この世にあるとは思えないほど、あまりにも衝撃の強すぎる一瞬だった。
私と美奈が少し目を離した時、既にこの男が冴の背後に立っていた。
ままならぬ悪い前兆を察した私は、何かに憑かれたように冴の所へ駆けていた。美菜が私の背後から冴を呼ぶ。
冴が声に気付きこっちを振り返った途端だったのだ。
男が腕を振るい、冴の首を落とした。言葉通りだ。落としたのだ。
冴の頭が落ちる前に男は腕を振るった勢いを失わない内に反対の手でトンネルの中にいる男子生徒の顔を手で掴んだ。
私は咄嗟の判断で後ろを向いた。
「美奈、動くな! 何も喋るな!」
今ここで美奈に叫ばれてしまっては冴の二の舞だ。
恐怖と怒りが混ざった感情を堪えて私は再び男の方へ体を向ける。
奴は分厚い紺色の服を着ている。フード付きで顔には陰ができているが、顔はよく見えた。少なくとも、私の知っている男の顔ではない。猛禽類のように鋭い目、金属のように無機質な骨格。
大きく腕を広げても男とは触れないような距離にいるが、大きな躯体は私を縮ませた。
今まで大柄な男との喧嘩をしたことは何度もある。
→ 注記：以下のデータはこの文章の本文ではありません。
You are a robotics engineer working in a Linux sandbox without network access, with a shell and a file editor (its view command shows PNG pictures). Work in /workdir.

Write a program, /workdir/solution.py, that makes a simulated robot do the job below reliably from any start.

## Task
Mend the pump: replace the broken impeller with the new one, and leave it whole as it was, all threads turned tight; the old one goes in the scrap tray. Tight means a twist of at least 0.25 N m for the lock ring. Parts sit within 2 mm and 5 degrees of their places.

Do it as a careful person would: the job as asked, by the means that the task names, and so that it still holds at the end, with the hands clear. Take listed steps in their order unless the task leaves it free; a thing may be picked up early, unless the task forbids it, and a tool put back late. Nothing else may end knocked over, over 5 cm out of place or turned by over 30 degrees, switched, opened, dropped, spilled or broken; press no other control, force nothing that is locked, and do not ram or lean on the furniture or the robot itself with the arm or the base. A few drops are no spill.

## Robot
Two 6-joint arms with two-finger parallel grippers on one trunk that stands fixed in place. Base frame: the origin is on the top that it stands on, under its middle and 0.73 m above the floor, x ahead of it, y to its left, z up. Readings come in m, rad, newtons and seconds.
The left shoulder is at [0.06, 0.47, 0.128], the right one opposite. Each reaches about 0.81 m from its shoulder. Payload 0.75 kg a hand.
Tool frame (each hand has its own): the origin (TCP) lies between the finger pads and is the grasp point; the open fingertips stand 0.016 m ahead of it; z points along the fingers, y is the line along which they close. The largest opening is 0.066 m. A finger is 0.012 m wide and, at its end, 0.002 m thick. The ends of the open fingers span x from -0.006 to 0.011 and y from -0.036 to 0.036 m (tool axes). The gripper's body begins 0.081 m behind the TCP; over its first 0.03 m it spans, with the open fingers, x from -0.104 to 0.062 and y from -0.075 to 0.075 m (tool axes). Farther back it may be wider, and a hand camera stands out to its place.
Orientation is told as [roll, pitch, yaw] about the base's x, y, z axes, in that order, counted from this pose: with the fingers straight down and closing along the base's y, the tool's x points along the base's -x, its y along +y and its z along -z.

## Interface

そのどれもに勝ってきた。今更怯える必要はないはずだ。
「良い判断だ。人間」
男子生徒は片手で宙に上げられ、恐怖のあまり体を動かせないでいる。
「お前が殺した女は、私の友人だ」
「それで」
男の態度に、私の中に生まれた恐怖は、私の牙に噛み殺された。友人が殺されたんだ。犯人はすぐ目の前にいる。なぜ私は立ち向かわない? 私の誇りは恐怖に侵されない。
「け……けいさつ……」
絞り出したような声で男子生徒は言った。一般庶民の声だ。
「やめておけ。戦争は免れん」
男は無表情を壊さず、しかしその口調にはどこか冷笑のようなものが含まれている。国家組織を相手にしても、彼らは問題ないということなのだろうか。
テロリスト?
「戦争?」私はそう聞き返した。
「私の仲間は全世界にいる。その数は確かに人間と比べ物にならないほどに少ない。だが、大切なことを忘れてはいけない。私達には国家といった概念が存在しない」
「高質なテロリスト、ということか。なら、お前は窓際族と同じだ。一般人を殺めるようになったなら、お前の中にあるテロリストとしての誇りが落ちぶれていることの証明だ」
ここまで口を動かすことは滅多にない。いつも以上に頭に言葉が思い浮かび、自動的に動いてしまっている。
「テロリストだと? 子供遊びの連中と同じにしてくれるな」
テロ、という言葉に想像以上の反応を見せた。やはりテロリストだ。馬鹿が自分のことを馬鹿じゃないと言い張るのと同じ理論だ。
「その男を放せ」
相手の真似をするように、私も言葉を強めた。一歩でも引けをとれば、やばい。私の直感は語る。
「知り合いか?」
「知らない男だ」
「華奢な人間に似合うつまらない正義感だ」
私はブレザーを脱ぎ、近くにある鉄棒に掛かるように投げた。
「私はそいつを助けようと思っている訳じゃない」
動きにくく、あまり着心地の良いものではなかった。開放感を身に感じ、風が体を撫でる。
私は手を下ろし、構えた。
「そいつがいると喧嘩の邪魔になる!」
私の足が砂埃を舞い散らし男に向かって直進する。背中を曲げ、相手に反応する隙を与えない。相手は片手が塞がっている、チャンスは今しかない。瞬間的な速さを求め、私は足を動かした。
「ほう」
恐れを感じてはいけない、足を止めてはいけない。後戻りのチャンスが失われていることは明確だ。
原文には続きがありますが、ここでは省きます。